Que peuvent faire les pays émergents par rapport à la crise de croissance et d’endettement en Europe et aux Etats-Unis?

– Ils sont angoissés parce que, en cas de récession dans les pays industrialisés qui constituent leurs marchés, ils en souffriront, sans pouvoir faire quoi que ce soit. Ils ne peuvent qu’encourager les Européens et les Américains à prendre des décisions plus courageuses. Mais c’est aussi l’autre aspect de l’interdépendance. C’est-à-dire lorsque tout va bien, tout le monde en profite et, quand ça va mal, tout le monde en souffre.

N’y a-t-il pas une responsabilité de la part de grands pays comme la Chine d’aider les pays en difficulté, ne serait-ce que pour sauvegarder leurs propres intérêts?

La Chine est certes un grand pays, mais son PIB est le même que celui de l’Allemagne, soit un quart du PIB de la zone euro. Donc, économiquement et financièrement, l’économie chinoise est petite. Enfin, les Chinois ne sont pas une société de bienfaisance. Ils seraient fous de faire des pertes dans la zone euro.

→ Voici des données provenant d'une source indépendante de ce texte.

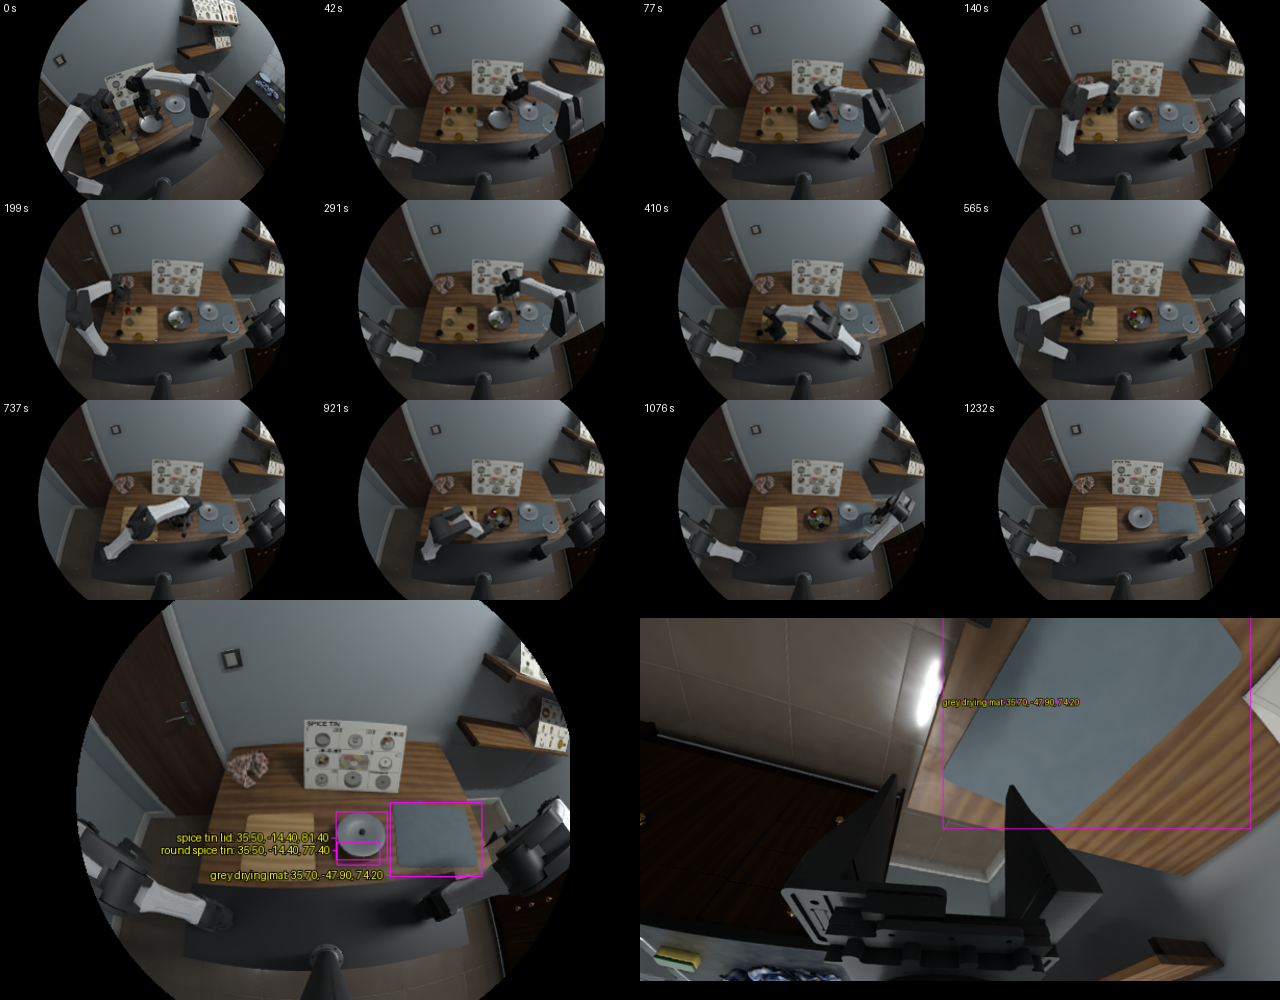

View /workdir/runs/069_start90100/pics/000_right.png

Finalement, vous êtes très négatif sur tous les tableaux…

Oui, je suis négatif parce que cette crise est devenue grave du fait qu’elle a été mal gérée. C’est très frustrant de voir les politiques incapables de prendre des décisions et de constater que les coûts économiques et sociaux doivent être supportés par des millions des gens.

La semaine prochaine, le G20 se réunit à Cannes. Que peut-on attendre de ce sommet?

– Il y a de nombreux sujets qui ont été préparés durant toute l’année. Le président Sarkozy a notamment proposé de réformer le système monétaire international. Mais on en est loin. Les Européens vont arriver à Cannes dans une situation difficile. Les grandes idées avancées au départ se sont effondrées. Il va y avoir une forte pression sur les Européens pour qu’ils fassent ce qu’ils devraient faire. Il y aura sans doute aussi des discussions techniques, par exemple sur le contrôle des mouvements de capitaux ou la gouvernance internationale. A mon avis, il n’en sortira rien de très important.

Le président Sarkozy paraît bien décidé à faire accepter le principe de la taxe Tobin sur les transactions financières. Est-il réaliste?

– Il va essayer, mais je ne pense pas qu’il arrivera à convaincre.

Le mot de la fin?

Beaucoup d’angoisse et peu d’espoir.